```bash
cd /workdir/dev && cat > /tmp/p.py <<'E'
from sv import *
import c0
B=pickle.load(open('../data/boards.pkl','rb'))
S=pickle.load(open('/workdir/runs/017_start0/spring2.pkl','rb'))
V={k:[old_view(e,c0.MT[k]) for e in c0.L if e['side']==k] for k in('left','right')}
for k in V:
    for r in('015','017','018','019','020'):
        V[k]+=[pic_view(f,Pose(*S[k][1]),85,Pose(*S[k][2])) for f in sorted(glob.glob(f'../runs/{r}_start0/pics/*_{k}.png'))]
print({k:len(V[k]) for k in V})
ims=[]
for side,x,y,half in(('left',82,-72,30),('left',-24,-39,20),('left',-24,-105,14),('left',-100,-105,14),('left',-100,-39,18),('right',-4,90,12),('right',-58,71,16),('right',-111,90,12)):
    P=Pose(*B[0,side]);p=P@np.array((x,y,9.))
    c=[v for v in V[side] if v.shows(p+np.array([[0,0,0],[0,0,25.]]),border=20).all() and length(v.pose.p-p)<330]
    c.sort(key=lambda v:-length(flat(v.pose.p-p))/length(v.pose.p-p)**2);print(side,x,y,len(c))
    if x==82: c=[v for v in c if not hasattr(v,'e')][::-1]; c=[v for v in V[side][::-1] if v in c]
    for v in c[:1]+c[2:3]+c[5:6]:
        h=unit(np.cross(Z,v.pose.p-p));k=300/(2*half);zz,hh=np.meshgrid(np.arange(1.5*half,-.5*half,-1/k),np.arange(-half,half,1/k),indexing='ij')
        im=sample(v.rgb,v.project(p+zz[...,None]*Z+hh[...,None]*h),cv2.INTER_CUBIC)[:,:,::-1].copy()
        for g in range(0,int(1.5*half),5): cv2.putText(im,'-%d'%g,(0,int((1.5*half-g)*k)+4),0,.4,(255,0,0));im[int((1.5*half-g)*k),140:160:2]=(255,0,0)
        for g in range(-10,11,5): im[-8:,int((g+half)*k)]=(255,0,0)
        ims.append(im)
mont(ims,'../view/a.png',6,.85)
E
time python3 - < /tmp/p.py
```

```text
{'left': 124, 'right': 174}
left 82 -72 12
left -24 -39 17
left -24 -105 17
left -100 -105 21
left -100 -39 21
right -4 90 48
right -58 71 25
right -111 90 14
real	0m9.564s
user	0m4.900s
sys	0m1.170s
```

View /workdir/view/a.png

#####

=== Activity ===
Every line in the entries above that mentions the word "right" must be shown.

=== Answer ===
V={k:[old_view(e,c0.MT[k]) for e in c0.L if e['side']==k] for k in('left','right')}
for side,x,y,half in(('left',82,-72,30),('left',-24,-39,20),('left',-24,-105,14),('left',-100,-105,14),('left',-100,-39,18),('right',-4,90,12),('right',-58,71,16),('right',-111,90,12)):
{'left': 124, 'right': 174}
right -4 90 48
right -58 71 25
right -111 90 14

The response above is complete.